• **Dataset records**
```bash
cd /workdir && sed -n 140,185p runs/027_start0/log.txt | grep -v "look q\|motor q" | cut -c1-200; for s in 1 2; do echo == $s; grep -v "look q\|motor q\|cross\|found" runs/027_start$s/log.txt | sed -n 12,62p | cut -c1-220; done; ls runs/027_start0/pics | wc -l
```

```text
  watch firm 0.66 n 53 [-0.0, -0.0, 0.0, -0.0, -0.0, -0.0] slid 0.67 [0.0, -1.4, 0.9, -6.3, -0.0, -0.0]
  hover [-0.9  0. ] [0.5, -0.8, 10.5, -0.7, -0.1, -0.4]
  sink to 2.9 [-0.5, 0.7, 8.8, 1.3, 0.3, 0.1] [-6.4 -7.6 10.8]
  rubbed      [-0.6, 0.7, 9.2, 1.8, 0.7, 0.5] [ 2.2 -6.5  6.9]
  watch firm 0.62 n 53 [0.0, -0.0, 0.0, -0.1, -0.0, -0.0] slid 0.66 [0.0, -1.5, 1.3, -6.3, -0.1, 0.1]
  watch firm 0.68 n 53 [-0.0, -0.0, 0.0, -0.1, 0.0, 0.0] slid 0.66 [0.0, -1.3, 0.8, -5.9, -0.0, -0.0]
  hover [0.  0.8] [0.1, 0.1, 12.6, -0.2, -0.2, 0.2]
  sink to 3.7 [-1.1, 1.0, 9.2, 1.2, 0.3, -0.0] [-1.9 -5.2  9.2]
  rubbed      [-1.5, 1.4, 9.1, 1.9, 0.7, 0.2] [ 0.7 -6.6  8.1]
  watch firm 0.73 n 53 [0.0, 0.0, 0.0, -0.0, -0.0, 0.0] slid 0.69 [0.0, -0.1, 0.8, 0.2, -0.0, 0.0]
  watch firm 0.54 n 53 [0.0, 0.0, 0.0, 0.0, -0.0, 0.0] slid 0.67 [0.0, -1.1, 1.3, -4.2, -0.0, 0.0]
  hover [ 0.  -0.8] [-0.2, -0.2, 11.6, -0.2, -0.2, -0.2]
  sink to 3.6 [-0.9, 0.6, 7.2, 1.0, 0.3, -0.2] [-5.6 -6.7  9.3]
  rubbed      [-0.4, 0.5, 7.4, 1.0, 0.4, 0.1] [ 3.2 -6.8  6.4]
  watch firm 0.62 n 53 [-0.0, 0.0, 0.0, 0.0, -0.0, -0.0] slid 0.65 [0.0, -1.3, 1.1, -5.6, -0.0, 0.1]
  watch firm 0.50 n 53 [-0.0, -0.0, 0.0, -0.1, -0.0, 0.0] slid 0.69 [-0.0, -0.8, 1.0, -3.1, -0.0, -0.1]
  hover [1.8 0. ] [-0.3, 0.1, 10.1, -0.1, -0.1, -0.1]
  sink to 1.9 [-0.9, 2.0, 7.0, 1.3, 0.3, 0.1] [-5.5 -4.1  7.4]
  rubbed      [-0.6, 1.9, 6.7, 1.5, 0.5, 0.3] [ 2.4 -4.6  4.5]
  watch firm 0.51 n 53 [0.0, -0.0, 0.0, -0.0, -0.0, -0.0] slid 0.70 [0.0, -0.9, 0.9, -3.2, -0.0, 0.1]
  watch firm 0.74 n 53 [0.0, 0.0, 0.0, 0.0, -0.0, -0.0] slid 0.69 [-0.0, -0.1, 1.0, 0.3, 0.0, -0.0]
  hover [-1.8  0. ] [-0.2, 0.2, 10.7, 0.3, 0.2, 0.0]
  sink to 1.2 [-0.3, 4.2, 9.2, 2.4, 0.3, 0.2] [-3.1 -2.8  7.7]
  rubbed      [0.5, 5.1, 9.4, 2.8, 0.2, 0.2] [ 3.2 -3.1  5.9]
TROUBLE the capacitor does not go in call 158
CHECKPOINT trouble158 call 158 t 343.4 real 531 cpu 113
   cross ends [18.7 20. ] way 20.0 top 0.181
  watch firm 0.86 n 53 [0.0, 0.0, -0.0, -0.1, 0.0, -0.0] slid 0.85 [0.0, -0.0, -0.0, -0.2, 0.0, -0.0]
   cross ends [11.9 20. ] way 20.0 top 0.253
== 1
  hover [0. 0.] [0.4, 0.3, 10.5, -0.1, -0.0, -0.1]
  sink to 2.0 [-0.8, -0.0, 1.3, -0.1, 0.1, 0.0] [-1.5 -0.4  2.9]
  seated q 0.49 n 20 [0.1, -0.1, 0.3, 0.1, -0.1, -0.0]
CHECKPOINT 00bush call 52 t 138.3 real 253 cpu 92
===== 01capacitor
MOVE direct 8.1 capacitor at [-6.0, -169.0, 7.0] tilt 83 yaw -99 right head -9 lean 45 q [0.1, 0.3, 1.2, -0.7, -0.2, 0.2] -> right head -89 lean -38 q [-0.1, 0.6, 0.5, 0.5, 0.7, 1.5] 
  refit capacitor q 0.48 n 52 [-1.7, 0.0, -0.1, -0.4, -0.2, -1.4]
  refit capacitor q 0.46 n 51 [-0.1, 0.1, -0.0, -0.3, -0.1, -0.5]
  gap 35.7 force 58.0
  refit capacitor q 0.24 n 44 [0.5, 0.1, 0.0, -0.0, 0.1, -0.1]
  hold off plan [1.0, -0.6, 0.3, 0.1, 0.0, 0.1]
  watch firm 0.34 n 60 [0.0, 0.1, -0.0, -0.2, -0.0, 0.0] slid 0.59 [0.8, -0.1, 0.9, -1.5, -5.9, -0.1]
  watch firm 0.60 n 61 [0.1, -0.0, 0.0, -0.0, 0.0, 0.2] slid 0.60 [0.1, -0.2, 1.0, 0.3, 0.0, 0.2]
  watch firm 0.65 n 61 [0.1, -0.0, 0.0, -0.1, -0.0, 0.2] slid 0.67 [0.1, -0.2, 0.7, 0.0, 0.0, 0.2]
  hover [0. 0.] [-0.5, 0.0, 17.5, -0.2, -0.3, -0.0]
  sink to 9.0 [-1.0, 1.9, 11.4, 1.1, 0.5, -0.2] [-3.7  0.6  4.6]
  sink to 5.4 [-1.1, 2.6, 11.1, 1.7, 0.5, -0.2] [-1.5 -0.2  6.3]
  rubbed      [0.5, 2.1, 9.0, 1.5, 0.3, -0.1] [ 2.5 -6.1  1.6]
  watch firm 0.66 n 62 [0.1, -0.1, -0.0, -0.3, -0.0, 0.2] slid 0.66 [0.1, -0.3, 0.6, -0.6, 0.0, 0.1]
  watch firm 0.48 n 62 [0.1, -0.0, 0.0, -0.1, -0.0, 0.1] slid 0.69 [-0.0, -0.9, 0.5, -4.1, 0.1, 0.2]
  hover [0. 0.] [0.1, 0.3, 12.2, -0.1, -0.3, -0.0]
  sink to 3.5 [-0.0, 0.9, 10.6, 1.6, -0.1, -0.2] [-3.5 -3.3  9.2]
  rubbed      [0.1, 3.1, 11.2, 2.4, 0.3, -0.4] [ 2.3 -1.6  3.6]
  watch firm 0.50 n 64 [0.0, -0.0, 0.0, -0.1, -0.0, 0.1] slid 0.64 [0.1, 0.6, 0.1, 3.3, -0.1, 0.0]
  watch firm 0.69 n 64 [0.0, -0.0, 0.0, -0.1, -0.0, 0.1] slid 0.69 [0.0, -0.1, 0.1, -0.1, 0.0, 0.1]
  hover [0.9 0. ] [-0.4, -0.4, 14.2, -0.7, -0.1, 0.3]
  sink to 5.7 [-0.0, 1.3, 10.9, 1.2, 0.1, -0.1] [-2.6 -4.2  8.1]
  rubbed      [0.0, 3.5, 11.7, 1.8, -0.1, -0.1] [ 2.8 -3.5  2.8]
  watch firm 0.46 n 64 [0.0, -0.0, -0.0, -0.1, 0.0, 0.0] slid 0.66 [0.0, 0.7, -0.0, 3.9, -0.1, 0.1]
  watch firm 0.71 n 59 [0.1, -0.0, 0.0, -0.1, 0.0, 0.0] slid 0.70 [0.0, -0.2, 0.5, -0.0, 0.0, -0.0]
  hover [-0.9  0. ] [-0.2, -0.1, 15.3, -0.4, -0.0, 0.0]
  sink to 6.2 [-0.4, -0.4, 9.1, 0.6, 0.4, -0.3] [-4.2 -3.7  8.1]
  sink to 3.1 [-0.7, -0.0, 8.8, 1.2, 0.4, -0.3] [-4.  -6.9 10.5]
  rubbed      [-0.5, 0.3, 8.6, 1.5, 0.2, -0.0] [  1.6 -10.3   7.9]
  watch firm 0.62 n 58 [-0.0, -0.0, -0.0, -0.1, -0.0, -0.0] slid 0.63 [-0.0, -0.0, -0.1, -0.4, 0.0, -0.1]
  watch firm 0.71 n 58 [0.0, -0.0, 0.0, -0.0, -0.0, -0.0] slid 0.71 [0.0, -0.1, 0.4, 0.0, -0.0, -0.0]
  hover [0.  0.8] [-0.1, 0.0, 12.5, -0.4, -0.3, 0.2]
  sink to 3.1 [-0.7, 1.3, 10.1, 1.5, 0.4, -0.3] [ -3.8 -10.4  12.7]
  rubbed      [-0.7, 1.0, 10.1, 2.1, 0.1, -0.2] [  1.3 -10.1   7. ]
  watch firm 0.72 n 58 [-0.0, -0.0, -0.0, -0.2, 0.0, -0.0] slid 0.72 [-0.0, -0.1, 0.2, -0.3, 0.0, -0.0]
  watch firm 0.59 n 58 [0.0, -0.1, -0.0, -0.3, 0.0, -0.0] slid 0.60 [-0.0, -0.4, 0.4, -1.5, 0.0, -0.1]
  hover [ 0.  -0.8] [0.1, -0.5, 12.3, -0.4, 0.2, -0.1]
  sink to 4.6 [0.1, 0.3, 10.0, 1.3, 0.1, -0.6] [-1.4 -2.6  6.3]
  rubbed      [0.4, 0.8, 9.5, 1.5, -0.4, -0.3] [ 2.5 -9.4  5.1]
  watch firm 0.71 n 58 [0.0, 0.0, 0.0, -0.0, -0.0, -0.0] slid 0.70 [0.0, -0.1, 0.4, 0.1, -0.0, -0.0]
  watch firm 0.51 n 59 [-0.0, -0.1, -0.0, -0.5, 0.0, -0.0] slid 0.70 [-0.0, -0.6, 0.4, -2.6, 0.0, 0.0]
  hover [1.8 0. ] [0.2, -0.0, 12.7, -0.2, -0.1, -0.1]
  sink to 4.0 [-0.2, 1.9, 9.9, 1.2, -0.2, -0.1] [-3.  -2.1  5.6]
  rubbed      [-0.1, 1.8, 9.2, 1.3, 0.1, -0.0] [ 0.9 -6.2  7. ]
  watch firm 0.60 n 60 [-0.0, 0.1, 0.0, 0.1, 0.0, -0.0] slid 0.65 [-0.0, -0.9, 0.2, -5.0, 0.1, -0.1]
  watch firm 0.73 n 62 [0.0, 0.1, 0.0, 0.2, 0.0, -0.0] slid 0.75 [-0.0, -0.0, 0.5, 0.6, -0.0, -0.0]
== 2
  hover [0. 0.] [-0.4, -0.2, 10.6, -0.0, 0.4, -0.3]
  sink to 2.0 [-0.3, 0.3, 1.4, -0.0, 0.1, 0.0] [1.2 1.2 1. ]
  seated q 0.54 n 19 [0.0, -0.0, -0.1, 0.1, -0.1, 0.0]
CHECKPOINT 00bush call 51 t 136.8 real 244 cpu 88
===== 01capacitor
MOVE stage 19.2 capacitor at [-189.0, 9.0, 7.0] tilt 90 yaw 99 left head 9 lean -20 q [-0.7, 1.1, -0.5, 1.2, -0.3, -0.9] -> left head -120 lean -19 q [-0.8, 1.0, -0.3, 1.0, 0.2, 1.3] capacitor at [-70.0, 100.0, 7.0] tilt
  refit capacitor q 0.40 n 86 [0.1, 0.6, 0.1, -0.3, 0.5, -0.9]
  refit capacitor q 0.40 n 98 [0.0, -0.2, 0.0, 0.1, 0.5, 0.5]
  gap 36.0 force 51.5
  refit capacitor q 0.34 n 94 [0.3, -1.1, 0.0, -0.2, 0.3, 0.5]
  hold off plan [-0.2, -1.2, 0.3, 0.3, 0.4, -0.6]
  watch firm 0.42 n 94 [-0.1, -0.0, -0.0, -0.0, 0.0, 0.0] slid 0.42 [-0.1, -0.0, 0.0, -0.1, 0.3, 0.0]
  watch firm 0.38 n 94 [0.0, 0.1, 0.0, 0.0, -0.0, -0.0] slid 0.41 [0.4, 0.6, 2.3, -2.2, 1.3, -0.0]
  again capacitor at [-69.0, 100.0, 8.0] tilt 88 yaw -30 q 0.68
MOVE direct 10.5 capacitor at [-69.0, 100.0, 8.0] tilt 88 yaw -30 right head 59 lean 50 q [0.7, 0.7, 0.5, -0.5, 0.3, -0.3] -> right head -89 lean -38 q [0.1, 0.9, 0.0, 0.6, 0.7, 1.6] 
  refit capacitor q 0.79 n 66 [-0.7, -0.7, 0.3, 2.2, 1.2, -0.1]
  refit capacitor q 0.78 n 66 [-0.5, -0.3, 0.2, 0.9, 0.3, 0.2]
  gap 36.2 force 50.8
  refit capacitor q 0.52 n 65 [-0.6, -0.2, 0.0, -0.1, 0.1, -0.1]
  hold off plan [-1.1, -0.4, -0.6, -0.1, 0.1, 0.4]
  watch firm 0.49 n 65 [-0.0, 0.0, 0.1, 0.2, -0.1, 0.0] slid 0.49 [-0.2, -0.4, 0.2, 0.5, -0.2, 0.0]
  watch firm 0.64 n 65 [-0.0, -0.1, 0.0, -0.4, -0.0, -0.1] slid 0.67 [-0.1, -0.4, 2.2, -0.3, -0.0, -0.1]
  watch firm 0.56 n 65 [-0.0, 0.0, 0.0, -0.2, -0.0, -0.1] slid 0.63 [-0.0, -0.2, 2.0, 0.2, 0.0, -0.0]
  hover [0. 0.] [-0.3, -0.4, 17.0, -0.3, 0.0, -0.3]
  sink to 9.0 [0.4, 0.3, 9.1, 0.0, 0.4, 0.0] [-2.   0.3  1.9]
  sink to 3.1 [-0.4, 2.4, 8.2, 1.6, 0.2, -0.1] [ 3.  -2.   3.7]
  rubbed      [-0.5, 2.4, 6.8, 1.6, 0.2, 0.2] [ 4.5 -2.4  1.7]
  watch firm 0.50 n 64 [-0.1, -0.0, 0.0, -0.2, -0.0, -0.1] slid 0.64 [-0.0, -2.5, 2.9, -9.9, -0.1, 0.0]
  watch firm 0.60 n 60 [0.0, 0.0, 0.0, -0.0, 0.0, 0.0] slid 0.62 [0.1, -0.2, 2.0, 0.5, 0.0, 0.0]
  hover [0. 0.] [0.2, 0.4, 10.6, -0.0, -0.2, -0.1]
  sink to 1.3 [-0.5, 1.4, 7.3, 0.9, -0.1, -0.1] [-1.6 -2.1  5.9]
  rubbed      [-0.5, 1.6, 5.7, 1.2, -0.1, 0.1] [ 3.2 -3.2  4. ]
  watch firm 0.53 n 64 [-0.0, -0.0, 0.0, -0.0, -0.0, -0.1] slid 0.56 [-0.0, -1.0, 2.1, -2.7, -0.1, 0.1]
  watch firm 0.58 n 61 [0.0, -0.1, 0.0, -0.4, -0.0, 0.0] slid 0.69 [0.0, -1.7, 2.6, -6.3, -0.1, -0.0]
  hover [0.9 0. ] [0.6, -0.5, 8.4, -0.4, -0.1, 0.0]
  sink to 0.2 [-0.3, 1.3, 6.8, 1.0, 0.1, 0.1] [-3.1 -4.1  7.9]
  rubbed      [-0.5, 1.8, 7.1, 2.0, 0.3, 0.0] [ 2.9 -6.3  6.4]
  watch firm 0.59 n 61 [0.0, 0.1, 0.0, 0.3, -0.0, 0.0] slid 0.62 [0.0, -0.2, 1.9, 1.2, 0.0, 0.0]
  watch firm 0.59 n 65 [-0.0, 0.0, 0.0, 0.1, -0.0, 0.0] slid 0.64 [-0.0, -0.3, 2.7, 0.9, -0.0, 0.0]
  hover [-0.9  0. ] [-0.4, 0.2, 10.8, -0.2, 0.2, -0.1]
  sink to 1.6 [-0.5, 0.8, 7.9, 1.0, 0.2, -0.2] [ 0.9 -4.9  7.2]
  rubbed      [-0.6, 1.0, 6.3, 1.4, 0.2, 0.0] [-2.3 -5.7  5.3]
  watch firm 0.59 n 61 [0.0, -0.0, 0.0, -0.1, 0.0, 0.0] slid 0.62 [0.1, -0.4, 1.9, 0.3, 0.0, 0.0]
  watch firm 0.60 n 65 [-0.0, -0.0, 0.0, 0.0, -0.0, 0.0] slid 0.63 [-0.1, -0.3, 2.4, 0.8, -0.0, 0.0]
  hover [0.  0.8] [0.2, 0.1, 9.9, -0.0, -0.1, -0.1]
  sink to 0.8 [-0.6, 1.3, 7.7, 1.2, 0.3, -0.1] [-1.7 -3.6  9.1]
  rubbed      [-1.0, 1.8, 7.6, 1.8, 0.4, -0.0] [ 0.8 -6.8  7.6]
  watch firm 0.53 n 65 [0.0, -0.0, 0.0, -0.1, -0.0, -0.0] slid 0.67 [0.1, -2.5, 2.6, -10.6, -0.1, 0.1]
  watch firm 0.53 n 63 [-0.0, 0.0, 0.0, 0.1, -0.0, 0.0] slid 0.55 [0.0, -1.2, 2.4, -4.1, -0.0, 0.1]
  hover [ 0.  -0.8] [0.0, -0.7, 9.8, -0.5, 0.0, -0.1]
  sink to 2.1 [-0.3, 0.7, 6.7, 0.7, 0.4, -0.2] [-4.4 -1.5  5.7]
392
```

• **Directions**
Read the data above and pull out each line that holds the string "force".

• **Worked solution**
  gap 35.7 force 58.0
  gap 36.0 force 51.5
  gap 36.2 force 50.8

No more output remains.